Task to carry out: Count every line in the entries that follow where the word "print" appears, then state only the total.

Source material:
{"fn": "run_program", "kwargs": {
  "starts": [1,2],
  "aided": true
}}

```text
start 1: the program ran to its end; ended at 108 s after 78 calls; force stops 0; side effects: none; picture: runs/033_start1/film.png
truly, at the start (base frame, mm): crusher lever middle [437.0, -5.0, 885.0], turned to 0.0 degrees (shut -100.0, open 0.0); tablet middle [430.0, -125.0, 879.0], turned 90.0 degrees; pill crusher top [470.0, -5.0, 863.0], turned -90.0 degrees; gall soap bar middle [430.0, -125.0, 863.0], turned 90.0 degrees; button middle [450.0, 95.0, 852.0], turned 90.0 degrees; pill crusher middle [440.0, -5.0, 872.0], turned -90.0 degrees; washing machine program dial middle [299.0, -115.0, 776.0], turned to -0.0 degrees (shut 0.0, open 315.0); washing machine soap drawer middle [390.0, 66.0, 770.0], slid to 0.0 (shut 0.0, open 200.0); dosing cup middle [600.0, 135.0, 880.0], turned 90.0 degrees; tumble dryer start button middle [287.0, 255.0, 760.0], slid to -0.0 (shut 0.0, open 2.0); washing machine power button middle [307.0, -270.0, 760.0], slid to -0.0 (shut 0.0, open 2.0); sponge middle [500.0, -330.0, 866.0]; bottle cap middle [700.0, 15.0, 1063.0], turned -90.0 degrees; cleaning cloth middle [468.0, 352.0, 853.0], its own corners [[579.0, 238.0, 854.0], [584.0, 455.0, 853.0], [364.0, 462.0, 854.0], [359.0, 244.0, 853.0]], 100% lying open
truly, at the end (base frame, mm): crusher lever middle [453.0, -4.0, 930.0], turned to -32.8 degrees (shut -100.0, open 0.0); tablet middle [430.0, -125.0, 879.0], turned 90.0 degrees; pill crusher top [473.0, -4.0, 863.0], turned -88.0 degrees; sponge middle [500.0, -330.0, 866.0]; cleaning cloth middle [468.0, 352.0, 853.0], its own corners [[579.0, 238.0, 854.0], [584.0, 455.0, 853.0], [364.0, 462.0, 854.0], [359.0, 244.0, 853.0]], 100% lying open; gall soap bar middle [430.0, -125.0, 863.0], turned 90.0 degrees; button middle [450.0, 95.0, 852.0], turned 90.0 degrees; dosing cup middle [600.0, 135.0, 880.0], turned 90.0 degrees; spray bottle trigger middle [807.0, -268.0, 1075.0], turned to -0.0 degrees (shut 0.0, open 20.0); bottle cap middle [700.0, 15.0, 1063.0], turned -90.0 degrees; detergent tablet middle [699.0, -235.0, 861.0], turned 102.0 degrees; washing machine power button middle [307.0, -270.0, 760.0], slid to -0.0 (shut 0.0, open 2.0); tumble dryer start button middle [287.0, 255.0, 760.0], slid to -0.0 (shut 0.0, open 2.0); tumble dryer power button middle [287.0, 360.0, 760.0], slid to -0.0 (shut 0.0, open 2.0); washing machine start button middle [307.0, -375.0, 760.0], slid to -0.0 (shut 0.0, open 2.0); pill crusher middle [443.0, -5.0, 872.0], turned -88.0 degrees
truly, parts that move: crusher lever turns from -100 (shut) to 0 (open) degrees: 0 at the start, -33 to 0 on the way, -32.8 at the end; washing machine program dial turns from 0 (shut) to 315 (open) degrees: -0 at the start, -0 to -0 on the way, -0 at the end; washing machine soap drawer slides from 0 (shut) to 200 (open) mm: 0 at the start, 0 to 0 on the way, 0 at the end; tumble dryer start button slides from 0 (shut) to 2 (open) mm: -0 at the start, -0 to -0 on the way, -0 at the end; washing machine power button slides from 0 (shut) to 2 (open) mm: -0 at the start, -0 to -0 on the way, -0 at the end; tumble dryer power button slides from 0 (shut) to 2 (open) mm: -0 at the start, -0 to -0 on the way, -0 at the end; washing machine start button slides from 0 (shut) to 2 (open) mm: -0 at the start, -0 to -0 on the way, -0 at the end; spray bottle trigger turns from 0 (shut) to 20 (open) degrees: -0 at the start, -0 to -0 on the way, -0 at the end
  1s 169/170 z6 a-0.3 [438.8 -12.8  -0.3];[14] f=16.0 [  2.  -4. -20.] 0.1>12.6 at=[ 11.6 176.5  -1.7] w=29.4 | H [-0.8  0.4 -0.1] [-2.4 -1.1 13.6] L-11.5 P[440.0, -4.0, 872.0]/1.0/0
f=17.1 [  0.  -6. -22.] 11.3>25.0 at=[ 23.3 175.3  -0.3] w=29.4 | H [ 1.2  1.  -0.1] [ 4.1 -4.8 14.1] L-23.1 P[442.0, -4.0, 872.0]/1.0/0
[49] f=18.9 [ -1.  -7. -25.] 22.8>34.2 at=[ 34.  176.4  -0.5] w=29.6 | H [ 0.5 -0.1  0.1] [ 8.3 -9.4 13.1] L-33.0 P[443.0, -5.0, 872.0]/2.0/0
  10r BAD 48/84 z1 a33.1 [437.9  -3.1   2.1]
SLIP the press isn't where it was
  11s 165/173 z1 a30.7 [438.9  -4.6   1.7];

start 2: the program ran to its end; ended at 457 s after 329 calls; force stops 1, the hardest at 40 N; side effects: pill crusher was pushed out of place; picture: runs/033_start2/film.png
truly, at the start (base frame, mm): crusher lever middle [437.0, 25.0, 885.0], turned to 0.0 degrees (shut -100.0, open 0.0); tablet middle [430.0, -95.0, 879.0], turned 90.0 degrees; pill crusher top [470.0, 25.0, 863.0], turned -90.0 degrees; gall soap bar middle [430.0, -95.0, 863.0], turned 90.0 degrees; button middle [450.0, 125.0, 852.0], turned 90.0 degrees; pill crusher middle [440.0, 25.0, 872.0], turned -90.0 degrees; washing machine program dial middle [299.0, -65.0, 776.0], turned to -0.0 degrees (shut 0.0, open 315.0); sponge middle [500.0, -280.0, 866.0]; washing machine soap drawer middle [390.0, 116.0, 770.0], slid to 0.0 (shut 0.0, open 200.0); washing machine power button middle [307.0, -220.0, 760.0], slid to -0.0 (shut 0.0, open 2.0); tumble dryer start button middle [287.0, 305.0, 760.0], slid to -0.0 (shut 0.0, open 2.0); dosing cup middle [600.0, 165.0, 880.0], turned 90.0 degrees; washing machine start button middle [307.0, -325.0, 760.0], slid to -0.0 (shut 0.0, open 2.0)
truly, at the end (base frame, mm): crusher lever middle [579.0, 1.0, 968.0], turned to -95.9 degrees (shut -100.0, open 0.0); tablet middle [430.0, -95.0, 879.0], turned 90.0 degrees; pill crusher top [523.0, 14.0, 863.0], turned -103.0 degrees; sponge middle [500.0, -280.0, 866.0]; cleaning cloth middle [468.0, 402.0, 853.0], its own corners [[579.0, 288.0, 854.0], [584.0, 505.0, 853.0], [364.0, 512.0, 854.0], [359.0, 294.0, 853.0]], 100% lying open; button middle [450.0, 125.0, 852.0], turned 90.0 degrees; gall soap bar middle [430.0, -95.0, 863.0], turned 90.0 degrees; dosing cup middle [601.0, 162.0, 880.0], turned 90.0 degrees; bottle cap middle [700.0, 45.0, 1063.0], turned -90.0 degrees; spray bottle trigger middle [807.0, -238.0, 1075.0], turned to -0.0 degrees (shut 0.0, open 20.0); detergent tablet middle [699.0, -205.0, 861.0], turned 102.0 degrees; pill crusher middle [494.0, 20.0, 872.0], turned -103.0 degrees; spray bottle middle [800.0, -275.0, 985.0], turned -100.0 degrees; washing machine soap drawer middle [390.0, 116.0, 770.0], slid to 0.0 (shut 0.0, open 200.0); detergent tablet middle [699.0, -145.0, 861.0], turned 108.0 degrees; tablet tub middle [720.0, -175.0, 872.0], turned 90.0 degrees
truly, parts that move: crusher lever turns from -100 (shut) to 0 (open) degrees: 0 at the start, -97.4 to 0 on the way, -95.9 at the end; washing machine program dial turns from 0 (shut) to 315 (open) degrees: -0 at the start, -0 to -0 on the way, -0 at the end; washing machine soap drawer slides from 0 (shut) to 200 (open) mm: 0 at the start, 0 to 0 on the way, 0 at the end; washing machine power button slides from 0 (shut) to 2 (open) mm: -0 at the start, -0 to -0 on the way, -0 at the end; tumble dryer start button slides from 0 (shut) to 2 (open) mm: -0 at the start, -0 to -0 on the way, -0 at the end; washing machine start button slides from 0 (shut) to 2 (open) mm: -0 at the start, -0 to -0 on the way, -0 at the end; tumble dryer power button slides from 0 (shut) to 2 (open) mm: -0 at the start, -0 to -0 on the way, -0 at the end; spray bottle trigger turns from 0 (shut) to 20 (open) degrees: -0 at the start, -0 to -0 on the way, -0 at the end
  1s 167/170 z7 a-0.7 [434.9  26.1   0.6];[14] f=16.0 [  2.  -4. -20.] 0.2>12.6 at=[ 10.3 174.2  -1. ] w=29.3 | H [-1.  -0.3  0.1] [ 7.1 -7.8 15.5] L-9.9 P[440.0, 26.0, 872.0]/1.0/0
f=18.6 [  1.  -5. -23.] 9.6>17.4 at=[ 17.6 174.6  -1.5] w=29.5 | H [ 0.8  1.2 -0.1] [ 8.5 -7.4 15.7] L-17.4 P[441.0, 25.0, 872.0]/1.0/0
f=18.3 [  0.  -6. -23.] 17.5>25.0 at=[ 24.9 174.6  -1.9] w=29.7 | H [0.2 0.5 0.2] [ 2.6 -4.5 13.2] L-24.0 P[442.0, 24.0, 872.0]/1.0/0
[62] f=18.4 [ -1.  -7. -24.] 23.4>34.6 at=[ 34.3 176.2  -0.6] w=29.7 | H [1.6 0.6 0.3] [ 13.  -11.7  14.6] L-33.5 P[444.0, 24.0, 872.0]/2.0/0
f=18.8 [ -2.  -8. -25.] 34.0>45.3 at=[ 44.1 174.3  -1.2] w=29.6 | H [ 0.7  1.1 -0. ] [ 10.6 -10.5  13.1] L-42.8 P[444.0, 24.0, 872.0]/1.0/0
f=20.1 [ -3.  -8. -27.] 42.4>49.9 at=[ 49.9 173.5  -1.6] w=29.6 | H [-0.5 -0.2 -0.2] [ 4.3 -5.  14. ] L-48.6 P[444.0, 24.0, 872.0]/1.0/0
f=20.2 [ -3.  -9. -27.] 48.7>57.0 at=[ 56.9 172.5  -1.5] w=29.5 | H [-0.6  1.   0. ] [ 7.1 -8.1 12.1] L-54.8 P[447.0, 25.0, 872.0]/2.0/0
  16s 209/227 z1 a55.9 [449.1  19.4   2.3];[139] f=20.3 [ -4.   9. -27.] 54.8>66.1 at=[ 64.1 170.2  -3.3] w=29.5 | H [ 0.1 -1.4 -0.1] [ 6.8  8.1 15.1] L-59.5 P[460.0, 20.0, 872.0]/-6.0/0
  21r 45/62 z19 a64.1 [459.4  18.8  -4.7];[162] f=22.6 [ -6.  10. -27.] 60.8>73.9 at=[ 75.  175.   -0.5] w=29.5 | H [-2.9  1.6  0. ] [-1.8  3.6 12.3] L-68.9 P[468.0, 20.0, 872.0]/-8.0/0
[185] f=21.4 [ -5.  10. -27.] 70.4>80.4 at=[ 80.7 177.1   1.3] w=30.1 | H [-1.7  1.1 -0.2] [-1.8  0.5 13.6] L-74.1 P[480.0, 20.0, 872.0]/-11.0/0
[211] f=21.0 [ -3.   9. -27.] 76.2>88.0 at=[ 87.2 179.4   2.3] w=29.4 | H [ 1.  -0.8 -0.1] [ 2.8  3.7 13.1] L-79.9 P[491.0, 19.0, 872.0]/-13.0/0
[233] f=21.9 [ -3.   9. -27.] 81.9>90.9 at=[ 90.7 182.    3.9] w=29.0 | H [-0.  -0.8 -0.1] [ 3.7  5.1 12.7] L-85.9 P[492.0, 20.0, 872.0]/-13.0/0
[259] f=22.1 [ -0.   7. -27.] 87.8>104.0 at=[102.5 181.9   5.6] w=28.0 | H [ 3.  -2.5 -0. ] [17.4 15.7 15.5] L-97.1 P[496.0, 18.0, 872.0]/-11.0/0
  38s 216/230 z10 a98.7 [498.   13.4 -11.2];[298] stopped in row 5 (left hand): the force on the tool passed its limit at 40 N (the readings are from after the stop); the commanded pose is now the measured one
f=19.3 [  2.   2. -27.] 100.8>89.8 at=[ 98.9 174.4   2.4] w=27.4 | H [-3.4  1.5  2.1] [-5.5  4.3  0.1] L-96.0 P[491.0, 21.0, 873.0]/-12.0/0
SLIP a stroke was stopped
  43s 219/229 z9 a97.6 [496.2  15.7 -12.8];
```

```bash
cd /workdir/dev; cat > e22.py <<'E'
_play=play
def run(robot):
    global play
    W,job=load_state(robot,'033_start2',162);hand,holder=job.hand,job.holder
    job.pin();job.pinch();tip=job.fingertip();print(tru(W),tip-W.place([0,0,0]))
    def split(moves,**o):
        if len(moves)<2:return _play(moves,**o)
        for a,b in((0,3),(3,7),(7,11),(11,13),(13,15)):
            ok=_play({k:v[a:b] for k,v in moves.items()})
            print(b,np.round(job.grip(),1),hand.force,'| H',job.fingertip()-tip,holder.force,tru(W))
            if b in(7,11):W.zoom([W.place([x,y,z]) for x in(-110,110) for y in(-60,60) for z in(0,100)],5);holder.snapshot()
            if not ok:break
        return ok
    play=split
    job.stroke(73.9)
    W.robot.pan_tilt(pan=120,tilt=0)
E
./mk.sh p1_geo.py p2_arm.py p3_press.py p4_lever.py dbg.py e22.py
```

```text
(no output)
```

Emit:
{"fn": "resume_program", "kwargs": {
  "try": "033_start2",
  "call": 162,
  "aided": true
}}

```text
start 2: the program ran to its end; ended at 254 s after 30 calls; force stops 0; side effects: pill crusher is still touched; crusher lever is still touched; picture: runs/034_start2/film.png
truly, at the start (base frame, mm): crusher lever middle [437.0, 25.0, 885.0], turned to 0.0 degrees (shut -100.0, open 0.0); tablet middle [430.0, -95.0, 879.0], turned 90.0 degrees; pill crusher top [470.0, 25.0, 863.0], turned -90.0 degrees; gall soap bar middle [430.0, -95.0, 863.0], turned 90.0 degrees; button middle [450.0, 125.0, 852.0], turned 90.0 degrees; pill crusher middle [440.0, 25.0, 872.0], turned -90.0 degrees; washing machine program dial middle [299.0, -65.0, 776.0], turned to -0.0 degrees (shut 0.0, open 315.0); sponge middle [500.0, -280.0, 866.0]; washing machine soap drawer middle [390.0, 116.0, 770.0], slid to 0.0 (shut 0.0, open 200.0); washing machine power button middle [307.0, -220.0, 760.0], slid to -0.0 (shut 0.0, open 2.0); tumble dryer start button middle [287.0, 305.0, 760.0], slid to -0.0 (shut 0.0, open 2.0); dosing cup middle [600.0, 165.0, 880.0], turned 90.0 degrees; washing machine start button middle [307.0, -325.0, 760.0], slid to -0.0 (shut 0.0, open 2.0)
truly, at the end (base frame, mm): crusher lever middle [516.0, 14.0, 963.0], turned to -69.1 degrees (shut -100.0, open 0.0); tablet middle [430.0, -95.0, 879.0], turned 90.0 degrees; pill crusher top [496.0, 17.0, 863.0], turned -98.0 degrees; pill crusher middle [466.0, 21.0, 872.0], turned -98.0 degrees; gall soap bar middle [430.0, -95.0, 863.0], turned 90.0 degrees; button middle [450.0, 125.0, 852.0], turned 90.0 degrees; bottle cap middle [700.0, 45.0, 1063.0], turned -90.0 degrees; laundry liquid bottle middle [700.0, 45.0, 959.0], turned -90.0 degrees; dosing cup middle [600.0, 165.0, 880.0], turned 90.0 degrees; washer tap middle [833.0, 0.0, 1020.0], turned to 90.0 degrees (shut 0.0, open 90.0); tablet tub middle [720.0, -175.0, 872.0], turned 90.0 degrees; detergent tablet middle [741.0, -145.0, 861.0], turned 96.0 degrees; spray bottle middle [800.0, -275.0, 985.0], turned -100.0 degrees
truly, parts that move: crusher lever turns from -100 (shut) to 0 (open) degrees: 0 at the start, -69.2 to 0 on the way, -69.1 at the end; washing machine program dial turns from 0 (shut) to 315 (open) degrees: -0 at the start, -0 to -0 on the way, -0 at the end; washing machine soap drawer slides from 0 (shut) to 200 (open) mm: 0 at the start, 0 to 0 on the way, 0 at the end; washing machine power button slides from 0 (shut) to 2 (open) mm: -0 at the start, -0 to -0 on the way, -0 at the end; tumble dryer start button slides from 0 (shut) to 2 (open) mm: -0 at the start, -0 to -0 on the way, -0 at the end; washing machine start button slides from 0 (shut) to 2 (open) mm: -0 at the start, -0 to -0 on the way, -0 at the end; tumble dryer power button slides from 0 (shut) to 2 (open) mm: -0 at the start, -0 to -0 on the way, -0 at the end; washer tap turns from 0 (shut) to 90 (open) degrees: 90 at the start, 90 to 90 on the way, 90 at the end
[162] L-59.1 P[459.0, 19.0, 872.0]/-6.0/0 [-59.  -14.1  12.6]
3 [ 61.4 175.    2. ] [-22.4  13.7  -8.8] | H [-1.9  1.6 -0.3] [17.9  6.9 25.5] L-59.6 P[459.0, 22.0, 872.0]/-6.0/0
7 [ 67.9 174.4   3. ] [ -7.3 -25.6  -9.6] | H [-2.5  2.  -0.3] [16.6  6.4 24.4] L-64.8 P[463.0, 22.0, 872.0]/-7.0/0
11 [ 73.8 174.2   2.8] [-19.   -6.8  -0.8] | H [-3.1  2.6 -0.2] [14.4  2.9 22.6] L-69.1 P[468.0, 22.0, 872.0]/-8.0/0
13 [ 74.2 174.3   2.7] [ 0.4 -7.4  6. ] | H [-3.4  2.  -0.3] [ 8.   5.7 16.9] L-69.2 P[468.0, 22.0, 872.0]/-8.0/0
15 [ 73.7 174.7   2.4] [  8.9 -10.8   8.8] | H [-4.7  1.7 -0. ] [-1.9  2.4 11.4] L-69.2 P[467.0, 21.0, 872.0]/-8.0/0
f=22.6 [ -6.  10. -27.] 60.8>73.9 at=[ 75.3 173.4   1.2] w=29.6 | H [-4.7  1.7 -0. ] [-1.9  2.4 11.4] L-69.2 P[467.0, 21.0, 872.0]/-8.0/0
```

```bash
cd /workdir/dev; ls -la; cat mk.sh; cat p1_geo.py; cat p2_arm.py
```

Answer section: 2